Alzheimer's disease (AD) is the most common form of dementia among older people and increasing longevity ensures its prevalence will rise even further. Whether AD originates by disconnecting a localized brain area and propagates to the rest of the brain across disease-severity progression is a question with an unknown answer. An important related challenge is to predict whether a given subject, with a mild cognitive impairment (MCI), will convert or not to AD. Here, our aim is to characterize the structural connectivity pattern of MCI and AD subjects using the multivariate distance matrix regression (MDMR) analysis, and to compare it to those of healthy subjects.
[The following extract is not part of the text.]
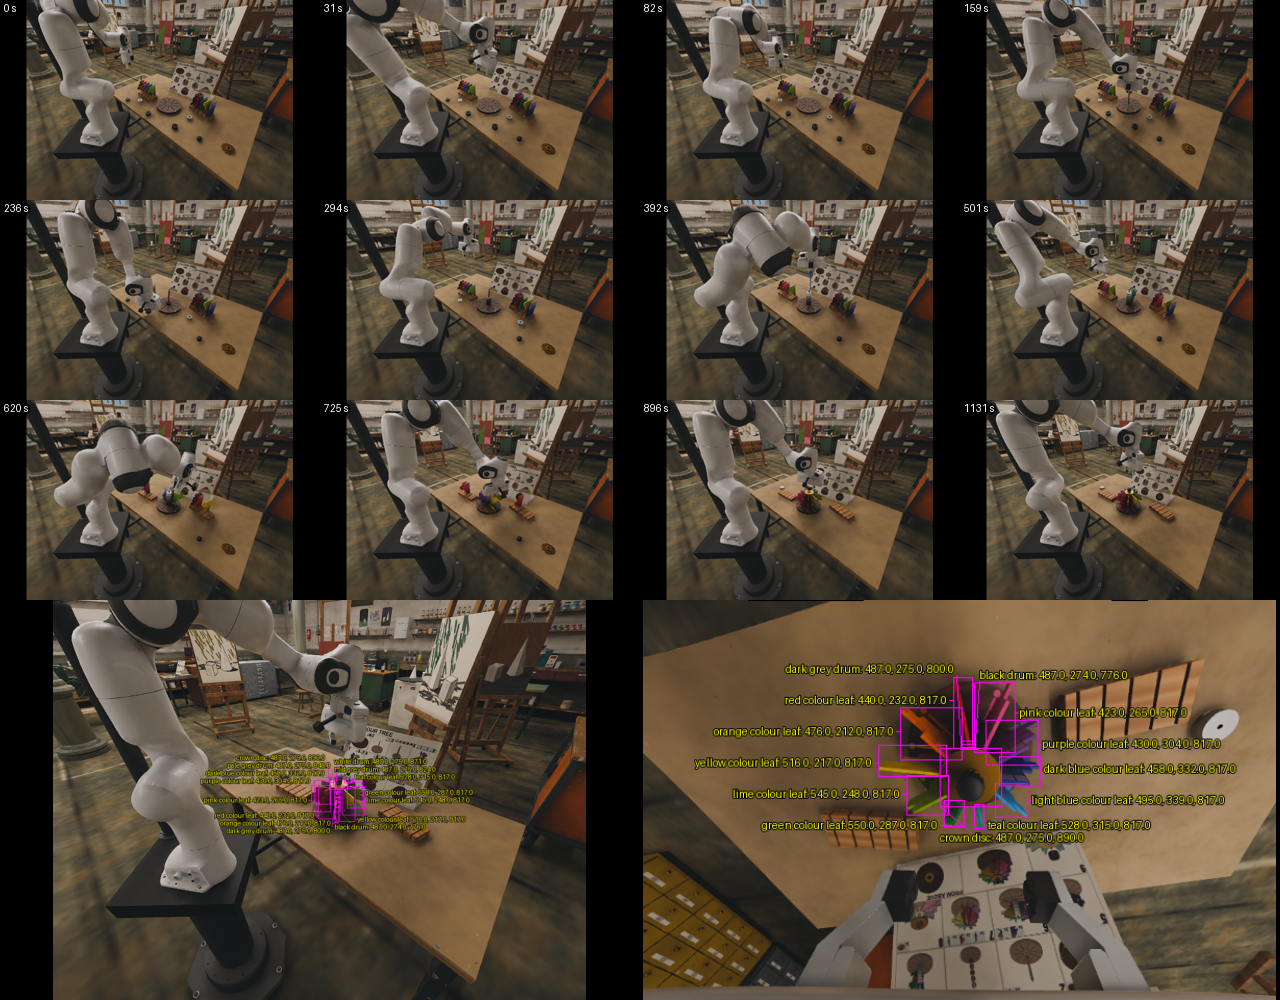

MDMR is a technique developed in genomics that has been recently applied to functional brain network data, and here applied to identify brain nodes with different connectivity patterns, in controls and patients, because of brain atrophy. We address this issue at the macroscale by looking to differences in individual structural MRI brain networks, obtained from MR images according to a recently proposed definition of connectivity which measures the image similarity between patches at different locations in the brain. In particular, using data from ADNI, we selected four groups of subjects (all of them matched by age and sex): HC (healthy control participants), ncMCI (mild cognitive impairment not converting to AD), cMCI (mild cognitive impairment converting to AD) and AD. Next, we built structural MRI brain networks and performed group comparison for all the pairs of groups. Our results were three-fold: (i) considering the comparison of HC with the three other groups, the number of significant brain regions was 4 for ncMCI, 290 for cMCI and 74 for AD, out of a total of 549 regions; hence, in terms of the structural MRI connectivity here adopted, cMCI subjects have the maximal altered pattern w.r.t. healthy conditions. (ii) Eight and seven nodes were significant for the comparisons AD-ncMCI and AD-cMCI, respectively; six nodes, among them, were significant in both comparisons and these nodes form a connected brain region (corresponding to hippocampus, amygdala, Parahippocampal Gyrus, Planum Polare, Frontal Orbital Cortex, Temporal Pole and subcallosal cortex) showing reduced strength of connectivity in the MCI stages; (iii) The connectivity maps of cMCI and ncMCI subjects significantly differ from the connectome of healthy subjects in three regions all corresponding to Frontal Orbital Cortex.